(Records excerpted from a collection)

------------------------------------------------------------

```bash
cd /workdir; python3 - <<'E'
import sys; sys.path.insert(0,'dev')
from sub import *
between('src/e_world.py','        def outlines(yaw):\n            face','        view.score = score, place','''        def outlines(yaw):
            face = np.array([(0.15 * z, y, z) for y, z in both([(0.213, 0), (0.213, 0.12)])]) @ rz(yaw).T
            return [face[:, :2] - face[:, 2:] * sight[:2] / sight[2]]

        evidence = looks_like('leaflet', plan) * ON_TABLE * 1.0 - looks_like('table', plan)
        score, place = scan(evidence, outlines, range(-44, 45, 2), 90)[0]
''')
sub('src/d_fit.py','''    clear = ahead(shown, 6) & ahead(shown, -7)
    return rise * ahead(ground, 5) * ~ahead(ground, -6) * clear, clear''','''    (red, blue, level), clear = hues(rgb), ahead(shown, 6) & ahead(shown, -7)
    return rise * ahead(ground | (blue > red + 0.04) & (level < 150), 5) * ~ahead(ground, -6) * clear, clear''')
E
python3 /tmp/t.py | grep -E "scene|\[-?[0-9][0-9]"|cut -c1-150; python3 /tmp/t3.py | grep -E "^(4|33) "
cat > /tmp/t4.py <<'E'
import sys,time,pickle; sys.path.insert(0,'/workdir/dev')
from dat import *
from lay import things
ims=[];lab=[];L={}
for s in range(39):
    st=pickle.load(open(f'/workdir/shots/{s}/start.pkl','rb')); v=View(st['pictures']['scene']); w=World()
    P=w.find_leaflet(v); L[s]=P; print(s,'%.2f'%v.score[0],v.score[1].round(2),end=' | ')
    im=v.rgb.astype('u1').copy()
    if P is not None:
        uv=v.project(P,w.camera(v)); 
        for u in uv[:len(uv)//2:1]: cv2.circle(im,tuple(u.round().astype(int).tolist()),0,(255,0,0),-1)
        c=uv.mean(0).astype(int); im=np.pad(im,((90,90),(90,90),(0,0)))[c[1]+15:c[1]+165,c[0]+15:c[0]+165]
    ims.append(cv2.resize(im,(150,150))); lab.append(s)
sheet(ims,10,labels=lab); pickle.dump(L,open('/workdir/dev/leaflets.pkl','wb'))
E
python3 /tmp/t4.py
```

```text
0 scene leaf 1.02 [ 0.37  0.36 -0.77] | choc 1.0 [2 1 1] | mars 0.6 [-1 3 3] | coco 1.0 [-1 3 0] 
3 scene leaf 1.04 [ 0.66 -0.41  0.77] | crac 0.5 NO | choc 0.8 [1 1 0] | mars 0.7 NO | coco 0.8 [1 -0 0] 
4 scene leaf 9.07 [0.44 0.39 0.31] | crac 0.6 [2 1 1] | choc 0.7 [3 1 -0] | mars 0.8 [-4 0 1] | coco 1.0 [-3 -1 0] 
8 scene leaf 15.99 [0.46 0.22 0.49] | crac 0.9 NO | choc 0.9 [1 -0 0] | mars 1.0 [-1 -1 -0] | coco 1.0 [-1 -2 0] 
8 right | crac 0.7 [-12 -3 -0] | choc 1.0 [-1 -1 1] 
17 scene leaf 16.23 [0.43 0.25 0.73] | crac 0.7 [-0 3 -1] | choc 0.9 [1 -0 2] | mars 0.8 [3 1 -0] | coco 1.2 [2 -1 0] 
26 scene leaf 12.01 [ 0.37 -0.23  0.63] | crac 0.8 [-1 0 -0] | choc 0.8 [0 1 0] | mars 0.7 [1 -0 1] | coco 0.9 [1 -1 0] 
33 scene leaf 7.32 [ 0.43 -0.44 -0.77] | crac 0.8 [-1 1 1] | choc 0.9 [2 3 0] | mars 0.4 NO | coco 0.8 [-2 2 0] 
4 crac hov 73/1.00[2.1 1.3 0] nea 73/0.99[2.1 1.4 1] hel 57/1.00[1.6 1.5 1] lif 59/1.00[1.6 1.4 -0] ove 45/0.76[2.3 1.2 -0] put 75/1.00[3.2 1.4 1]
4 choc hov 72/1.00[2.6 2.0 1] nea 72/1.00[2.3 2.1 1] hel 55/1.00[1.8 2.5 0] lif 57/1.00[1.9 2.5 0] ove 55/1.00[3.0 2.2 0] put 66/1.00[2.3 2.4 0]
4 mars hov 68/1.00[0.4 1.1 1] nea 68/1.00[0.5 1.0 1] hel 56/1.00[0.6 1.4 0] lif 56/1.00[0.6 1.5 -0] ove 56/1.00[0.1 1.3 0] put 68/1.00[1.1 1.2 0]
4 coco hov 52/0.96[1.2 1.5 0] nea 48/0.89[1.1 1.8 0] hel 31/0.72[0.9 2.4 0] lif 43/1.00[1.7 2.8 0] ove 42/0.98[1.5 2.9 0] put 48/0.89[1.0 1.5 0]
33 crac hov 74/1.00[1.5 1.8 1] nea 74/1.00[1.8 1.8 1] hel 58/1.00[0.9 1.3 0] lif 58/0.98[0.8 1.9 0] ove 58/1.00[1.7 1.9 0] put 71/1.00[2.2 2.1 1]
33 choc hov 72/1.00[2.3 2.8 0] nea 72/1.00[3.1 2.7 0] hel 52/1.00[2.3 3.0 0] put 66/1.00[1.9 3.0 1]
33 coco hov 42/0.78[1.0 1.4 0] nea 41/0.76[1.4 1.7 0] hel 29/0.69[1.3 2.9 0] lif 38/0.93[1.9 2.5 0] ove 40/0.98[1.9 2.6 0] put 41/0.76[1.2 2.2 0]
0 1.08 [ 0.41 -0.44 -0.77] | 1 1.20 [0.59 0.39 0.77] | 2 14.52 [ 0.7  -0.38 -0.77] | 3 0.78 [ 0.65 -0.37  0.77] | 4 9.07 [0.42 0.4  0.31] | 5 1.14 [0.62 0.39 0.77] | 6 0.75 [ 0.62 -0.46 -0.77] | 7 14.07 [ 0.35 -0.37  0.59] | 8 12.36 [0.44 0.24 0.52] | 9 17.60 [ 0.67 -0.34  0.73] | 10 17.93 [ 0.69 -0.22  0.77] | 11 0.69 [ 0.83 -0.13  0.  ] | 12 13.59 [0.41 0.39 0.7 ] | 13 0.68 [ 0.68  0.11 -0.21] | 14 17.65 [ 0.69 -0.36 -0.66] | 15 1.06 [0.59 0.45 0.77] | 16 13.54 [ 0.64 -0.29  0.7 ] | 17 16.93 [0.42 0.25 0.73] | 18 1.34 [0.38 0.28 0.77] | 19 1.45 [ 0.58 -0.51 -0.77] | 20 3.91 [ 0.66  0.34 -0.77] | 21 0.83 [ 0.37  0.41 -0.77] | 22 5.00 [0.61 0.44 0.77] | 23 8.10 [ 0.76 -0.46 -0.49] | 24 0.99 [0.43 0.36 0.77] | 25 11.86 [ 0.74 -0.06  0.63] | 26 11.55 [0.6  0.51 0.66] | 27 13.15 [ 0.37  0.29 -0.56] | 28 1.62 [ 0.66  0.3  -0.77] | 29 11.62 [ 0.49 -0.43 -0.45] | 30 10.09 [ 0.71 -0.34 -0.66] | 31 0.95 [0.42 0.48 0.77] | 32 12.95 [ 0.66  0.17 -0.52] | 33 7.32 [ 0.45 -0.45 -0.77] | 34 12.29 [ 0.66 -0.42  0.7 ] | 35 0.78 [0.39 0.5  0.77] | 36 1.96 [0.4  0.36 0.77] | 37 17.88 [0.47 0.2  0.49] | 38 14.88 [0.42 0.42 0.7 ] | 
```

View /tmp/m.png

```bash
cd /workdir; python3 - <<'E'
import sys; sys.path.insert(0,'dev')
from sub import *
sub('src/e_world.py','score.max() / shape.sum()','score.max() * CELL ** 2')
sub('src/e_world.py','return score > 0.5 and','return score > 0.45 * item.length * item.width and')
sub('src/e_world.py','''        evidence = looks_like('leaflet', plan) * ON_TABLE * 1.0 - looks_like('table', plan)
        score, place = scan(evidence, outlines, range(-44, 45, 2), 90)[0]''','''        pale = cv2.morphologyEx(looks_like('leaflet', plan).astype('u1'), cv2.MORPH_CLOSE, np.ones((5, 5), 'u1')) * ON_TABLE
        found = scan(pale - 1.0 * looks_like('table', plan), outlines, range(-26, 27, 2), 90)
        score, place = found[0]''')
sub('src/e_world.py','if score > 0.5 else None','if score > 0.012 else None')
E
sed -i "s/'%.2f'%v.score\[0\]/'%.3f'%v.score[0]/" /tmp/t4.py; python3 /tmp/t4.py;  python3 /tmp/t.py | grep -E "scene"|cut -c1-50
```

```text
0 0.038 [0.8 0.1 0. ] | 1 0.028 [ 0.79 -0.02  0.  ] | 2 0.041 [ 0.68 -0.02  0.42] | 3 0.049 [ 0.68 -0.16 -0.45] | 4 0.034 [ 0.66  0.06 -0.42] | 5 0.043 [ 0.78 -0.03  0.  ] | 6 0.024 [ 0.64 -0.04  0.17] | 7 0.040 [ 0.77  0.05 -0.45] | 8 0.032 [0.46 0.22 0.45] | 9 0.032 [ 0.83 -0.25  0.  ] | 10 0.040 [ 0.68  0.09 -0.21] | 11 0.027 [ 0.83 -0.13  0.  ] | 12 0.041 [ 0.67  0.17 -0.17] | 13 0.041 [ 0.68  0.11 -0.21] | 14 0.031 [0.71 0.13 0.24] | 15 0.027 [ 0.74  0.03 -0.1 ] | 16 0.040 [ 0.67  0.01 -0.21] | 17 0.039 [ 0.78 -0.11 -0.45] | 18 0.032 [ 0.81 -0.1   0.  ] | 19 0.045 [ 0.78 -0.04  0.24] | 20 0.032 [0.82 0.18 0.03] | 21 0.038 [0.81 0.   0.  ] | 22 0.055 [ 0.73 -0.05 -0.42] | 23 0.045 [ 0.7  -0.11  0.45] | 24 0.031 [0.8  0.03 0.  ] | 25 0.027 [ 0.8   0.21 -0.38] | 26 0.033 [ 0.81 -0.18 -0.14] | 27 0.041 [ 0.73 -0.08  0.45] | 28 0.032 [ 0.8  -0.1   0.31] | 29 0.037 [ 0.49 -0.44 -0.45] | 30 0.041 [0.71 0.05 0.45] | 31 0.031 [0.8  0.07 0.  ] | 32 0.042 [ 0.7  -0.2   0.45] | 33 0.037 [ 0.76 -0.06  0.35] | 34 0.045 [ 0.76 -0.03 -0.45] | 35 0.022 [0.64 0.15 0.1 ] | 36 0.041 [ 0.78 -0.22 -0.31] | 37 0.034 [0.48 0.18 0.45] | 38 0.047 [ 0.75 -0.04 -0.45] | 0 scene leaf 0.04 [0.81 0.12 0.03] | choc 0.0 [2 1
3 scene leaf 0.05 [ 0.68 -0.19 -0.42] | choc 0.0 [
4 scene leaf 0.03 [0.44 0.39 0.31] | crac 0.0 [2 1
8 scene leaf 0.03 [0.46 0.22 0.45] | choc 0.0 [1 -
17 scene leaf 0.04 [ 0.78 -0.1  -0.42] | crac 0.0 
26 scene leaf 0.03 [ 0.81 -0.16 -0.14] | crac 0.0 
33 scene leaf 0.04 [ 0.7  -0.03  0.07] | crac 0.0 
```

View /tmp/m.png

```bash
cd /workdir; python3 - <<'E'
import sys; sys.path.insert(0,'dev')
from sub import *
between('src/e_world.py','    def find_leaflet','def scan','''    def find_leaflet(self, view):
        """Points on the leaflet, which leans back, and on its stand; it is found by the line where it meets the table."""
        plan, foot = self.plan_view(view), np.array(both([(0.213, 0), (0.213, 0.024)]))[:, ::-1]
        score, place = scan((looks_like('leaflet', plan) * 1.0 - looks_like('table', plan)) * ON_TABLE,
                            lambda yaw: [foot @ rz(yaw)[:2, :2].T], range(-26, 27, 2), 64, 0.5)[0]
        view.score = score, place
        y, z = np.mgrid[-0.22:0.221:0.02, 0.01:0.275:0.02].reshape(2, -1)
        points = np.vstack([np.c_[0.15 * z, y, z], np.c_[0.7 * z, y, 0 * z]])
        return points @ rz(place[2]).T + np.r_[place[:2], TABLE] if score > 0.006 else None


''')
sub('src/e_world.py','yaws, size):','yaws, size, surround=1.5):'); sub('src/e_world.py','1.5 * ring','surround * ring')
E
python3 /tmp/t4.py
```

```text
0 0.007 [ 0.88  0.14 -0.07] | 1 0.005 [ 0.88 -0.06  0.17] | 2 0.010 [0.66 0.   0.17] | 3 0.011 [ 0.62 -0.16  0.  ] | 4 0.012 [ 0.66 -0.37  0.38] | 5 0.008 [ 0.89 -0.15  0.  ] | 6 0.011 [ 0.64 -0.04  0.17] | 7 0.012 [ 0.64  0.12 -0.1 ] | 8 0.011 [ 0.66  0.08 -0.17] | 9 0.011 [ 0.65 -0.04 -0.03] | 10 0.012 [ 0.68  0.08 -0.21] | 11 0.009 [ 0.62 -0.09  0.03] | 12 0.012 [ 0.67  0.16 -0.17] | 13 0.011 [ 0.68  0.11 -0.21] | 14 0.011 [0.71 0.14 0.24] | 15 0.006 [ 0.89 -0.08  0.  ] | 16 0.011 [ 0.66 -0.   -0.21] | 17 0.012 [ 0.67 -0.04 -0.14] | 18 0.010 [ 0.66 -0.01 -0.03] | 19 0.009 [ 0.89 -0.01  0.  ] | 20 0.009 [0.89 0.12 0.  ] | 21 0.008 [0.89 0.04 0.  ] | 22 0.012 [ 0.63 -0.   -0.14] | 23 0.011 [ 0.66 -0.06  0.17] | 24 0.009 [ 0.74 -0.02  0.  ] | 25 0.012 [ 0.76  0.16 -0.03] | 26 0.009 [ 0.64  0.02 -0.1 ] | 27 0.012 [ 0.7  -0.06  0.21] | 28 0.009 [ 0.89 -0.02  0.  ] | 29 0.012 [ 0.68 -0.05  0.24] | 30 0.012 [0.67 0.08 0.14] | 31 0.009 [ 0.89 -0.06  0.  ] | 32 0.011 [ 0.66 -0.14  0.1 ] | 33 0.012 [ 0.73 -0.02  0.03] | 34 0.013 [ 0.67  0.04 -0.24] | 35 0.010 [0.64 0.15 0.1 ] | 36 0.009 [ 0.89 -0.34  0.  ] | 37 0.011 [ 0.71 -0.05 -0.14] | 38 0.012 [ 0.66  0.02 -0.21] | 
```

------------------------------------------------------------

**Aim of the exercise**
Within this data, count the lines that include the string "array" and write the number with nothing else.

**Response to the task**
2